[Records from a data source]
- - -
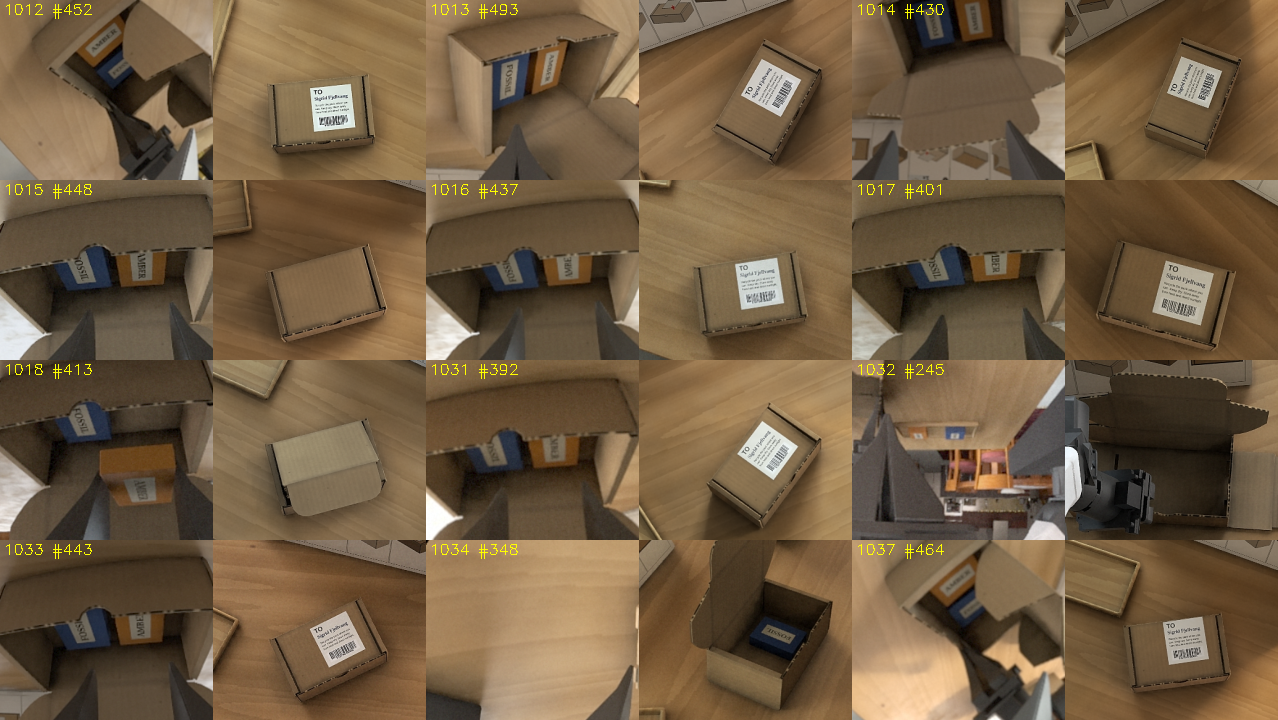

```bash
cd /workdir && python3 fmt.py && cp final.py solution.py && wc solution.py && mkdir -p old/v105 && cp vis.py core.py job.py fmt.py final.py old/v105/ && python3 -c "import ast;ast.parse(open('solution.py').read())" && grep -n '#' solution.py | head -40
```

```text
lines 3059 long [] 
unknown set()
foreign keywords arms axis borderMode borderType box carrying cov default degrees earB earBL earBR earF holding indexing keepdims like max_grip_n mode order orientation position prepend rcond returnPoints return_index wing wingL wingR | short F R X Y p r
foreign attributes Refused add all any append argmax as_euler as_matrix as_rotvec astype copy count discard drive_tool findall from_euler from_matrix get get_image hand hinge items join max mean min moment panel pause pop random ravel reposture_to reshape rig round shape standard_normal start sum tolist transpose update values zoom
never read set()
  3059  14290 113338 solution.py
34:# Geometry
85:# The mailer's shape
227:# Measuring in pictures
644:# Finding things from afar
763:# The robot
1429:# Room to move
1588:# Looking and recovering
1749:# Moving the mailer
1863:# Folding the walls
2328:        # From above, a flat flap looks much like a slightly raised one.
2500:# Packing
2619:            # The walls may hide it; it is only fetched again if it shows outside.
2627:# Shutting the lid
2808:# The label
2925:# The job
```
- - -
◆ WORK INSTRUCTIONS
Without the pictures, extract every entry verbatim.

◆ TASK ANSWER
```bash
cd /workdir && python3 fmt.py && cp final.py solution.py && wc solution.py && mkdir -p old/v105 && cp vis.py core.py job.py fmt.py final.py old/v105/ && python3 -c "import ast;ast.parse(open('solution.py').read())" && grep -n '#' solution.py | head -40
```

```text
lines 3059 long [] 
unknown set()
foreign keywords arms axis borderMode borderType box carrying cov default degrees earB earBL earBR earF holding indexing keepdims like max_grip_n mode order orientation position prepend rcond returnPoints return_index wing wingL wingR | short F R X Y p r
foreign attributes Refused add all any append argmax as_euler as_matrix as_rotvec astype copy count discard drive_tool findall from_euler from_matrix get get_image hand hinge items join max mean min moment panel pause pop random ravel reposture_to reshape rig round shape standard_normal start sum tolist transpose update values zoom
never read set()
  3059  14290 113338 solution.py
34:# Geometry
85:# The mailer's shape
227:# Measuring in pictures
644:# Finding things from afar
763:# The robot
1429:# Room to move
1588:# Looking and recovering
1749:# Moving the mailer
1863:# Folding the walls
2328:        # From above, a flat flap looks much like a slightly raised one.
2500:# Packing
2619:            # The walls may hide it; it is only fetched again if it shows outside.
2627:# Shutting the lid
2808:# The label
2925:# The job
```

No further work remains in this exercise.